Читать книгу The Seminoles of Florida - Minnie Moore-Willson - Страница 7
EFFORTS AT INDIAN REMOVAL.
ОглавлениеThe Indians had set the American government at defiance. The slaves of Southern States continued to run away, taking refuge with the exiles and Seminoles; the slave-holders of Georgia became more clamorous than ever. The Spanish crown could not protect herself from the invasion of the Americans when in pursuit of runaway negroes. She had seen her own subjects massacred, her forts destroyed or captured, and her rights as a nation insulted by an American army. In 1819, by a combination of force and negotiation, Florida was purchased from Spain for $5,000,000.
Thus the Seminoles were brought under the dominion they so much dreaded. Slave-holders once more petitioned to the United States for aid in the capture of their escaped property. The United States, foiled in their treaty with the Creeks, now recognized the Seminoles as a distinct tribe, and invited their chiefs to meet our commissioners and negotiate a treaty. The Seminoles agreed in this treaty to take certain reservations assigned to them, the United States covenanting to take the Florida Indians under her care and to afford them protection against all persons whatsoever, and to restrain and prevent all white persons from hunting, settling or otherwise intruding upon said lands.
By this treaty all their cultivated lands were given up to the whites, and the Seminoles retired to the interior. Once more this long persecuted people found refuge, but it was only for a short time. The value of slaves in States North caused slave catchers with chains and bloodhounds to enter Florida. They seized the slaves of the Indians, stole their horses and cattle and depredated their property. With such a violation of the treaty, renewed hostilities were inevitable.
The Indians petitioned for redress, but received none. Affairs grew worse until 1828, when the idea of emigration for the Indians was submitted to the chiefs. After much persuasion, a few of the tribal leaders were induced to visit the Western country. They found the climate cold, and a land where “snow covers the ground, and frosts chill the bodies of men,” and on general principles, Arkansas a delusion and a snare. The chiefs had been told they might go and see for themselves, but they were not obliged to move unless they liked the land. In their speech to the Commissioner they said: “We are not willing to go. If our tongues say ‘yes,’ our hearts cry ‘no.’ You would send us among bad Indians, with whom we could never be at rest. Even our horses were stolen by the Pawnees, and we were obliged to carry our packs on our backs. We are not hungry for other lands; we are happy here. If we are torn from these forests our heartstrings will snap.” Notwithstanding the opposition to a treaty, by a system of coercion a part of the chiefs were induced to sign, and fifteen undoubted Seminole cross-marks were affixed to the paper. This was not enough, according to Indian laws, to compel emigration. The stipulations read, “Prepare to emigrate West, and join the Creeks.” There was no agreement that their negroes should accompany them, and they refused to move. To expect a tribe which had lived at enmity with the Creeks since their separation in 1750 to emigrate and live with them was but to put weapons into their hands, and did not coincide with the ideas of the Seminoles.

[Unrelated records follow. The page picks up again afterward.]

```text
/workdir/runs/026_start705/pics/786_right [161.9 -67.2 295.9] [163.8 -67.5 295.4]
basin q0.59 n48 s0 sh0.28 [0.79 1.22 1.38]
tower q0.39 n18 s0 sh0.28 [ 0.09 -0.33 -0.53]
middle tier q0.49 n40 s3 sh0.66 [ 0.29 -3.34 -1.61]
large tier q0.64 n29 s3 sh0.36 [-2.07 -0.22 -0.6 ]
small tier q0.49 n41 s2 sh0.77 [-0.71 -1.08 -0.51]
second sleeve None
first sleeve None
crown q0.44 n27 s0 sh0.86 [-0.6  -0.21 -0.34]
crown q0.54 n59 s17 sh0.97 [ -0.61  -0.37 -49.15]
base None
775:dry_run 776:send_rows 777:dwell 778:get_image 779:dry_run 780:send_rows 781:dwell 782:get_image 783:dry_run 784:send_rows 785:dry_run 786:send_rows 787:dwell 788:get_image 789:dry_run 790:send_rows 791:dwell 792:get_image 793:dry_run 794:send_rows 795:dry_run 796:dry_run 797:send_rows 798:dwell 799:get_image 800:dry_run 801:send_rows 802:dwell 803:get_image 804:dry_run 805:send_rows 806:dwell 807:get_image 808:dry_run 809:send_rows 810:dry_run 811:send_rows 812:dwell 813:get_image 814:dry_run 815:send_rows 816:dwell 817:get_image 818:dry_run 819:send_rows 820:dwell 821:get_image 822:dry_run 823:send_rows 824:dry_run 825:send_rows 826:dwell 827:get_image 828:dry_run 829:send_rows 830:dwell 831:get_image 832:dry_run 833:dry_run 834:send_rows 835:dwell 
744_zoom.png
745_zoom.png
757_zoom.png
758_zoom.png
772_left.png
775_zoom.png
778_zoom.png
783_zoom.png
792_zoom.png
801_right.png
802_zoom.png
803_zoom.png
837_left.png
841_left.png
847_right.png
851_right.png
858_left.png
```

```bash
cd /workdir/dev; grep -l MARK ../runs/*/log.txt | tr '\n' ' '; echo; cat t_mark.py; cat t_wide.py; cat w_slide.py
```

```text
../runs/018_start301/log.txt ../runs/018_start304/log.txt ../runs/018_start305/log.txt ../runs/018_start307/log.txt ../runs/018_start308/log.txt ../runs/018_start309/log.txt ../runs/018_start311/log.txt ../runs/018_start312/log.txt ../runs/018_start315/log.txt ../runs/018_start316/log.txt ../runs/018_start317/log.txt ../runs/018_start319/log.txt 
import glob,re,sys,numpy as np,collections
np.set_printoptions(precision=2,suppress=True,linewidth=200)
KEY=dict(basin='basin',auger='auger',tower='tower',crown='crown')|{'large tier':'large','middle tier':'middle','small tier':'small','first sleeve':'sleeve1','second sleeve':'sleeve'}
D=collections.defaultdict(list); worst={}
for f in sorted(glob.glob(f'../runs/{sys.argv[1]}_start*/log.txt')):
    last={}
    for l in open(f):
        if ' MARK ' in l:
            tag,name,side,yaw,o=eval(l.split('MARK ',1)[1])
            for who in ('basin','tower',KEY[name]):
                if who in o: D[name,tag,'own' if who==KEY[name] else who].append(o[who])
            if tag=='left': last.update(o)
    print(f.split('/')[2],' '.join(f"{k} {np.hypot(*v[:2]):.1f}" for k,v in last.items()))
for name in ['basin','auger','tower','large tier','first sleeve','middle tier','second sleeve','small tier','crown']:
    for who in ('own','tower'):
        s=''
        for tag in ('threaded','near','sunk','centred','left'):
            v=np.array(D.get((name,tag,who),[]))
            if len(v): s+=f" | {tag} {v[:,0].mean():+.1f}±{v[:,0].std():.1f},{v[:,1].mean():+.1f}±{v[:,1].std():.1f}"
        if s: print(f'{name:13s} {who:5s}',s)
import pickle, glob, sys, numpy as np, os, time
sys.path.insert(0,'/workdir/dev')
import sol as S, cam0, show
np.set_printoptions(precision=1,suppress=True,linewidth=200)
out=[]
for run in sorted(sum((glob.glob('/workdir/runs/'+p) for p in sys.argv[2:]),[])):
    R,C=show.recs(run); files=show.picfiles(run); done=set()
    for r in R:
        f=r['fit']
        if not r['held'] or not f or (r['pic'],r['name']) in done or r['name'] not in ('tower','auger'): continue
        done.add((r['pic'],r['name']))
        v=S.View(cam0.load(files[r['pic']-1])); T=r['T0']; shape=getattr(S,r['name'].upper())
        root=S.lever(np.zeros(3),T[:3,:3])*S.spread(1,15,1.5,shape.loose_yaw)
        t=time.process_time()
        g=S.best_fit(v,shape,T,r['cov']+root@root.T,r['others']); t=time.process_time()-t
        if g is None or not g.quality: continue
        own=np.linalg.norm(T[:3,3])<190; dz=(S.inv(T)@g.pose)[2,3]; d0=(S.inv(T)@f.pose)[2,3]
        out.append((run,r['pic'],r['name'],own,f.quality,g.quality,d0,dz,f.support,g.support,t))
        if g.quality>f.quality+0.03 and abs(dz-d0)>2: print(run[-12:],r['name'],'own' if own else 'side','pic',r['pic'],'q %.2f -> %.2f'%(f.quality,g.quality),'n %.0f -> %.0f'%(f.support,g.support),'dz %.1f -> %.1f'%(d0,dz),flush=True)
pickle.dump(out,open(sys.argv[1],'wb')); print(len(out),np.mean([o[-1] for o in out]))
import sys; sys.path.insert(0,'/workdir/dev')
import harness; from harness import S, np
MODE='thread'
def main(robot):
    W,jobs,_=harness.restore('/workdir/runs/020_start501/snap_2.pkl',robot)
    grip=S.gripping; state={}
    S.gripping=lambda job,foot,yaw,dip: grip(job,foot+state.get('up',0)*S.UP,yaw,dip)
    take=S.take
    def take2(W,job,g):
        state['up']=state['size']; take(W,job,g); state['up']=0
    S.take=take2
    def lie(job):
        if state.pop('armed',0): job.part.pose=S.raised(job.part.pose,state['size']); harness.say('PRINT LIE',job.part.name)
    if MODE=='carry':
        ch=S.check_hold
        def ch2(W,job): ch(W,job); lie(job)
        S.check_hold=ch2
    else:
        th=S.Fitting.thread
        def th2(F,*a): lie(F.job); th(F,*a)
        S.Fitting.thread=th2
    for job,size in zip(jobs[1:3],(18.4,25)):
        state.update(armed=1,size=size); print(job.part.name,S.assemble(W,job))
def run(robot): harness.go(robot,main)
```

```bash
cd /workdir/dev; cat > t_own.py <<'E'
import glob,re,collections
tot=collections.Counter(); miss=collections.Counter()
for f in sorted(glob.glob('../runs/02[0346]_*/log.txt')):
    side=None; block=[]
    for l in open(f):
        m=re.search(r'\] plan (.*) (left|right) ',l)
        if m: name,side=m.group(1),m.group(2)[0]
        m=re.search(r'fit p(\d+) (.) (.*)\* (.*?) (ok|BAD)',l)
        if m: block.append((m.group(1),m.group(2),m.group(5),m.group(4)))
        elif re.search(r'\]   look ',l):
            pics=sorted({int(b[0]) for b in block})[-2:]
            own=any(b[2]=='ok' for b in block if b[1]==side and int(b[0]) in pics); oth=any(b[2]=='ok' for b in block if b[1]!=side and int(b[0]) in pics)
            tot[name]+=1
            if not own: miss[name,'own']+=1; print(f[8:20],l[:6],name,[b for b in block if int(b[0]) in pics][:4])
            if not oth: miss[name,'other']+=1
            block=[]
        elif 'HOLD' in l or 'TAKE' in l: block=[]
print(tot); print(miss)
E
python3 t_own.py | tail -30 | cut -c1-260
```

The United States prepared to execute; not a redskin was ready, and troops were sent. The Indians began immediately to gather their crops, remove the squaws and pickaninnies to places of safety, secure war equipments—in short, prepare for battle.
It was a question of wonderment many times among the officers how the Indians procured their ammunition in such quantities, and how they kept from actual starvation. Hidden as they were in their strong fortresses—the fastnesses of the swamps—many believed that they would be starved out, and would either stand a fair field fight or sue for peace. An old Florida settler who carried his rifle through seven years of Indian warfare explains the mystery. He says: “The Indians had been gathering powder and lead for years, ever since the time Chief Neamathla made his treaty with General Jackson. Besides, Cuban fishing smacks were always bringing it in, and trading with the redskins for hides and furs. As for provisions, they had their ‘Koontie’ flour, the acorn of the live oak, which is fair eating when roasted, and the cabbage of the palmetto tree. For meat, the woods were full of it. Deer and bear were abundant, to say nothing of small game, such as wild turkey, turtle and squirrel.” The Seminoles at this time, 1834, owned, perhaps, two hundred slaves, their people had intermarried with the maroons, and in fighting for these allies they were fighting for blood and kin. To remove the Indians and not the negroes was a difficult thing to do. The Seminoles, now pressed by the United States troops, committed depredations upon the whites; bloody tragedies occurred, and the horrors of the second Seminole War were chronicled throughout the land.